今年のエリザベス女王杯・G1(11月16日、京都競馬場・芝2200メートル)は、どんなドラマが生まれるのか。過去の名勝負・08年のリトルアマポーラ(父アグネスタキオン)勝利を振り返る。

 信じられないアクシデントが起こった。3番人気のポルトフィーノ(父クロフネ)がスタートでつまずき、武豊が落馬。競走を中止したのだ。ゲートが開いた直後、京都競馬場は異様などよめきに包まれた。大きくつまずき、前のめりの格好になったポルトフィーノの武豊が落馬。姉アドマイヤグルーヴに続く、史上初の姉妹同一G1制覇の夢が消えた。「残念だった。一歩目で落ちてしまったから…」と当時語った武。両肩打撲の軽傷で済んだが、無念さは隠し切れなかった。

 司令塔を失った良血馬は、1コーナーを過ぎたところで勢い良く先頭へ。直線で抜け出したリトルアマポーラを、かわしていくポルトフィーノ。ジョッキーなき激走が、悲しく映った。

不幸中の幸いで、馬も診断結果は「異状なし」。大事には至らなかった。

 波乱の幕開けとなったレースは、ルメールに導かれ、早めに抜け出した3歳馬リトルアマポーラがG1初制覇を遂げた。直線入り口。差し馬のリトルアマポーラを好位へと導いていたルメールが、手綱を軽く押す。すぐ後ろに、カワカミプリンセスの気配を感じながら出したGOサイン。パートナーは、大きく、そして力強いフットワークで応えた。左ムチに反応した末脚は、どこまでも伸びていきそうな勢いだ。1馬身半差の完勝だった。

 そのレース運びは、05年の有馬記念とそっくりだった。それまで、差す競馬を続けていたハーツクライを先行集団に入れ、あのディープインパクトの末脚を封じ込んだ。リトルアマポーラの過去のレースDVDを見たルメールの中に、ある思いが芽生えていた。

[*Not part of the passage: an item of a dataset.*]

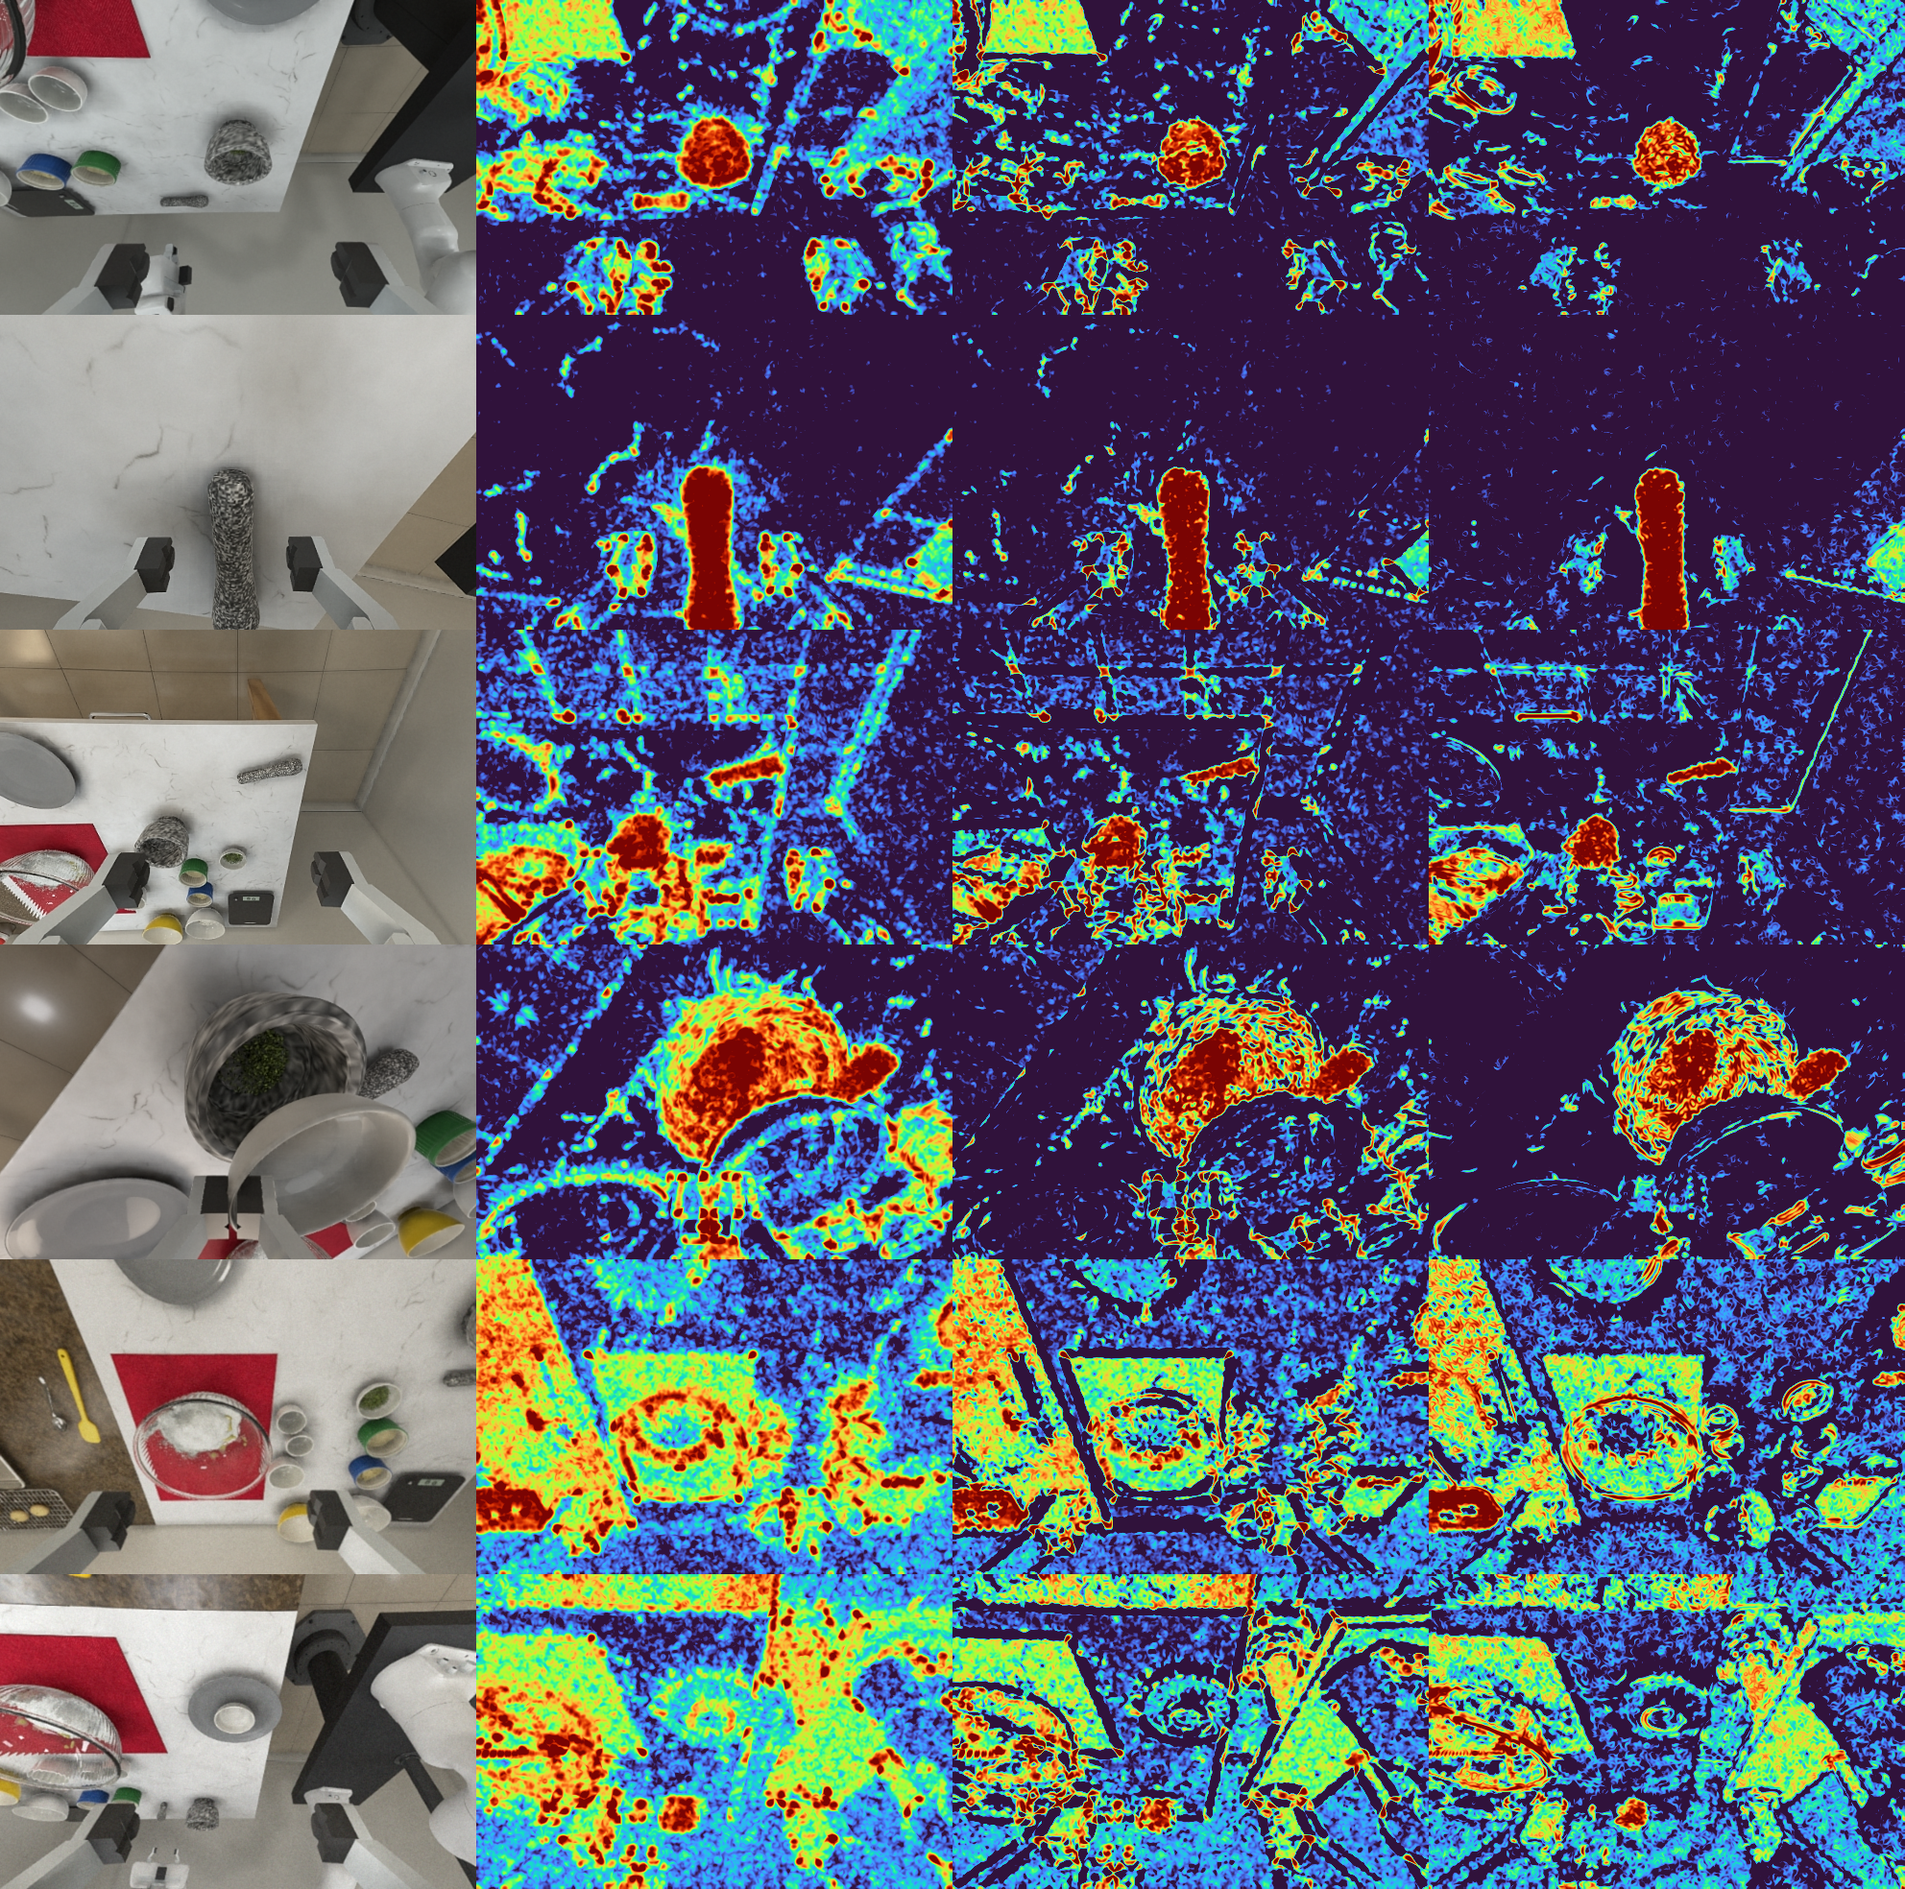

「中団か、前のいいポジションに行きたい」前半は5番手を追走。冷静な観察眼も、勝利を呼び込む要因となった。「カワカミプリンセスのパドックが、2年前ほど良く見えなかった」ライバルの動きを気にすることなく、自分の競馬を貫いた。

 JRA通算22戦5勝、重賞3勝を挙げたリトルアマポーラは2010年に競走馬を引退。繁殖牝馬になり22年6月3日に天国へ。産駒では3月23日に未勝利勝ちしたカシオペア(父ビッグアーサー)などがいる。